Gauging of Nonlinearly Realized Symmetries

TL;DR

This paper explores the relationship between nonlinear and linear realizations of symmetries in gauge theories, revealing a geometric interpretation of BRST charges and applying it to superstring theory equivalence.

Contribution

It demonstrates that BRST charges for nonlinear and linear realizations are related via a geometric similarity transformation, with applications to superstring theory.

Findings

BRST charges are related by a similarity transformation.

The transformation has a geometric interpretation as an exterior derivative.

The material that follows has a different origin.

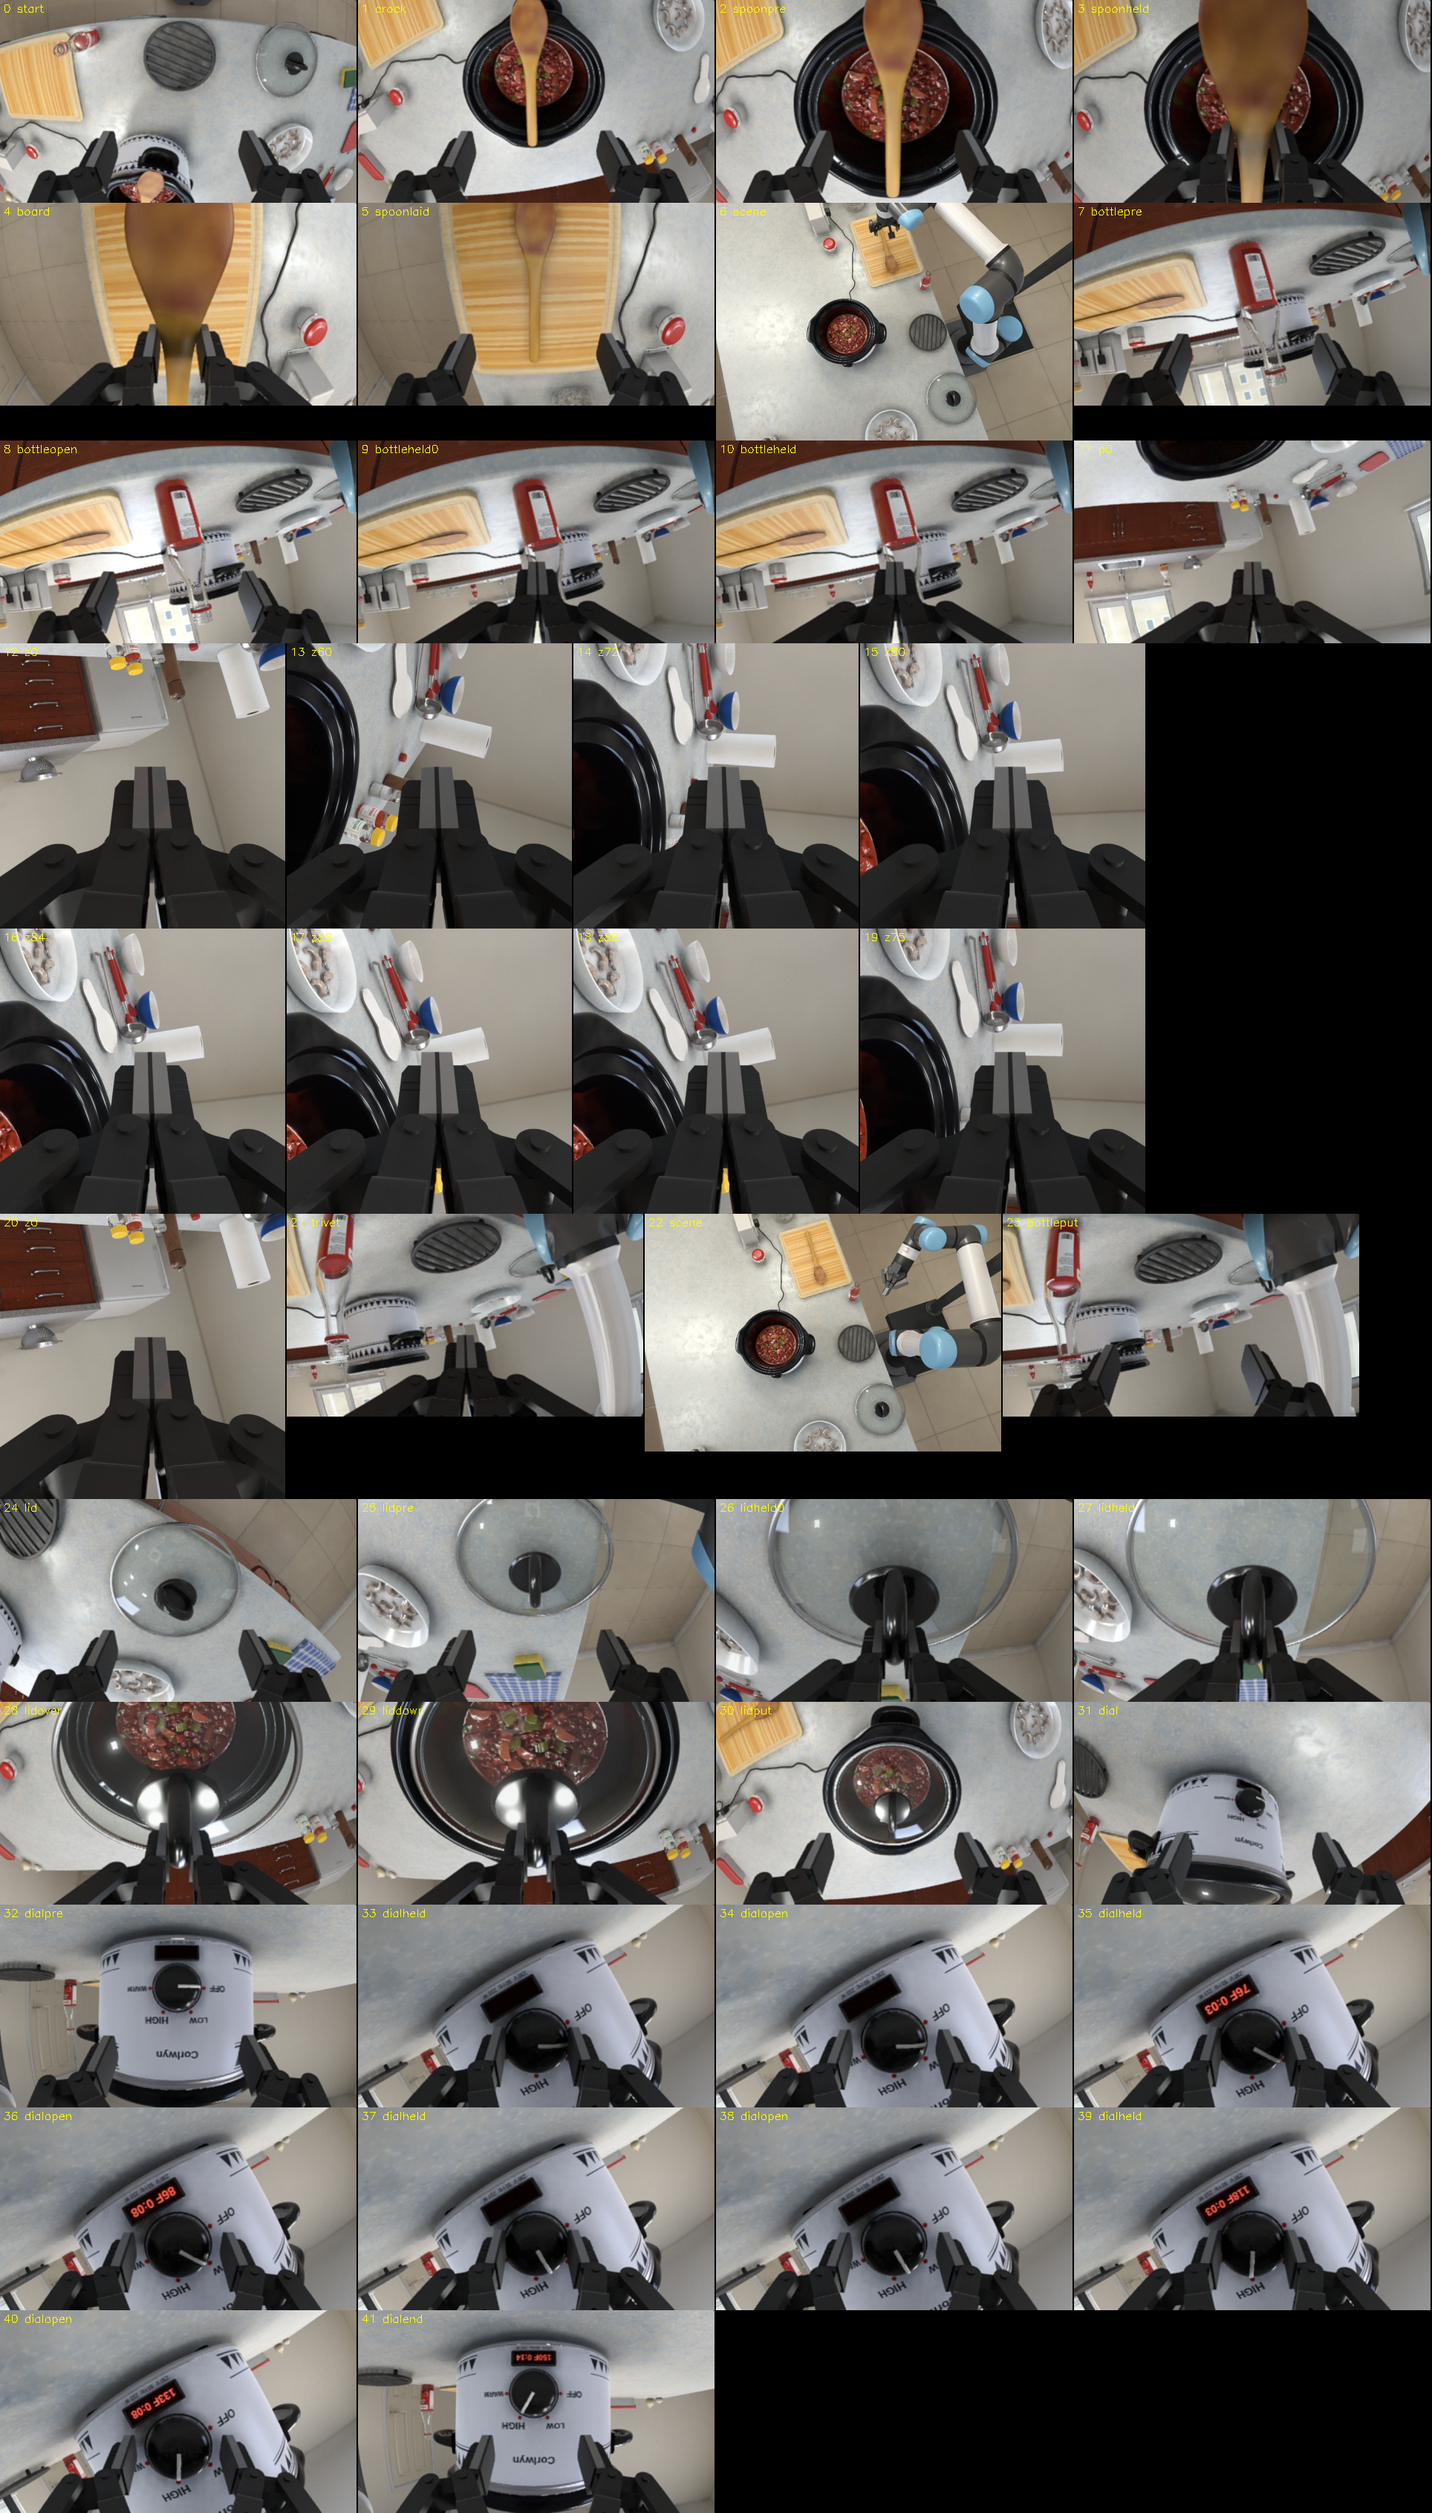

Application to superstring theory shows equivalence with bosonic string theory.

Abstract

A representation of a subgroup H of a finite-dimensional group G can be used to induce a nonlinear realization of G. If the nonlinearly realized symmetry is gauged, then the BRST charge can be related by a similarity transformation to the BRST charge for the gauged linear realization of H (plus a cohomologically trivial piece). It is shown that the relation between the two BRST charges is a reflection of the fact that they can be interpreted geometrically as expressions for the exterior derivative on G relative to two different bases, and an explicit expression for the generator of the similarity transformation is obtained. This result is applied in an infinite-dimensional setting, where it yields the similarity transformation used by Ishikawa and Kato to prove the equivalence of the Berkovits-Vafa superstring with the underlying bosonic string theory.